Last night’s session was super satisfying! We pulled in a couple of the players’ rivals and allies, brought some building tensions into focus, made the crew make hard choices (even to the point of PvP shenanigans as the Mystic tried to get right with his faction, the Nightspeakers, while the Muscle and the Scoundrel were busy stealing from the Nightspeakers because the Ghosts could pay them more). It took some time to lay the groundwork, but it’s feeling really tight now.
Mechanically, I finally made myself look for opportunities to use the Fortune Roll procedure. It was fun! Fun to be surprised by the outcome, fun to let myself off the hook for things that would otherwise look like I was fucking over the characters. The big use was after an elaborate flashback scene, in which the crew had gone to the Ghost scientists to concoct a non-lethal knockout gas. They pulled out all the stops for a greater effect outcome, i.e. enough gas to take out an entire drug lord’s palace. But when it was time to trigger the gas, I went to the Fortune Roll to see just how efficacious the gas turned out to be. The Ghosts are a Tier 2, and I couldn’t see any advantages or disadvantages, so I just rolled two dice and ended up with a high 3. Soooo it turns out they had plenty of gas…but it only knocked out half the drug lord’s goons while pissing off the other half. The badass half that could shrug off a lungful of gas.
Obviously it’s the rolling out in public that defers responsibility for that, yeah? Look man, it’s not me screwing over your plan. It’s the dice. Look. Right there. Not me. It’s great and I’ll be doing that a whole lot more often. It’s a little more work, you know, cooking up lesser/regular/greater outcomes at so many junctions. But it’s an instinct I’m developing nicely, and it’s fun to put the tension in the air. Is the gas gonna be super-strong and just drop everyone for hours or days? Or is it gonna be super-weak and leave you with less but different bullshit to deal with?
Since I had also finally read the “Science & The Strange” chapter, I introduced some Urbots — Precursor AI cores embedded in dumb human robots — and a whole vault full of artifacts. Kind of wish there was a better list of artifacts! The list that’s in the book is fine, and one of the Factions in fact has a list of their own cache and I think I’ll be borrowing from that. It’ll be fun to have them actually use the artifacts in public and see how that plays out. It’s how I’ve always imagined really good magic items in pastiche fantasy: one does not simply wave the Wand of Orcus around. In this case it’s the Cloak of NIght, second of three items in the Raiment of Night, one of the baked-in campaign threads of the book. Lots of mid-tier Factions want the Raiment, the crew knows where all the parts are, and now it’s just a matter of time before someone, somehow, puts all three together.
This was also the first time I had NPC Way users.

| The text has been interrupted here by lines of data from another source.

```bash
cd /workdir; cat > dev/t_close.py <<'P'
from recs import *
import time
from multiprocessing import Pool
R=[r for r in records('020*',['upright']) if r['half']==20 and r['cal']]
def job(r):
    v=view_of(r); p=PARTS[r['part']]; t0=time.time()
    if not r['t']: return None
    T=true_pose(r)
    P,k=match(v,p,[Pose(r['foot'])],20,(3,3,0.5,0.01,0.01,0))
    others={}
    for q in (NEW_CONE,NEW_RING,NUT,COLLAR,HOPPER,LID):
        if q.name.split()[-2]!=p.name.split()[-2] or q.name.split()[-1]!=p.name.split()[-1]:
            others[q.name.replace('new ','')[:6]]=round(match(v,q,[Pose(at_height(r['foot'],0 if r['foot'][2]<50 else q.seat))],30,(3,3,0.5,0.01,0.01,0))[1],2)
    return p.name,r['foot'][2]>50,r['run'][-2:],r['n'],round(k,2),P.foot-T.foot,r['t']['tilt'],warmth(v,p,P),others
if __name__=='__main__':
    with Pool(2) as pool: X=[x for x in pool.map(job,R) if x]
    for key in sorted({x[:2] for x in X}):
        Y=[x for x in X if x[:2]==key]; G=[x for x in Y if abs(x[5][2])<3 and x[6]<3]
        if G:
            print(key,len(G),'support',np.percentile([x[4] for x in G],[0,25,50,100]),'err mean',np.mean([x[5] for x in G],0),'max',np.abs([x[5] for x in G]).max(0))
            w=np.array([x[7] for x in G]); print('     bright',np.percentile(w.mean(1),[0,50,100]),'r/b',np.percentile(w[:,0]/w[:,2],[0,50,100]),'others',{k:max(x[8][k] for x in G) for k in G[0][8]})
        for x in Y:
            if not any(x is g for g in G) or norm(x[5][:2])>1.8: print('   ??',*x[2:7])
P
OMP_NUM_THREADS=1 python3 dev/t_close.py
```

That’s an interesting place to be, because there’s precious little coverage as to what’s actually possible with the Way. There are the powers listed on the Mystic playbook, and that’s good, and then there’s all the implications of how the Attune action works. Like good and correct Force use in Star Wars, I suspect it’s limited only by plot requirements. Our drug lord target had a Way using mercenary who went by Skulls, who looked like someone who would be called “Skulls,” and had an embedded Precursor artifact in his chest that super-juiced his murder powers. Lots of Fortune Rolls to see how his powers worked.
The book says that a S&V campaign will last around 12 sessions, and I believe that will be true. I think we’re through the second of three acts now, with the third and final act being set up by their last job and several of the Factions’ clocks filling up.
.
There’s definitely a point where PCs get so good at resistance rolls that the game shifts into hypercompetence not because they’re always rolling sixes, but because you can’t get anything to stick to them. It’s kind of cool, and a bit of a feature-not-bug. Rogues and scoundrels are larger than life because they always squeak by those impossible odds.
Nice write-up. It’s interesting that 12 sessions was about the length of several of my AW campaigns too, while our Blades game was set to go much longer.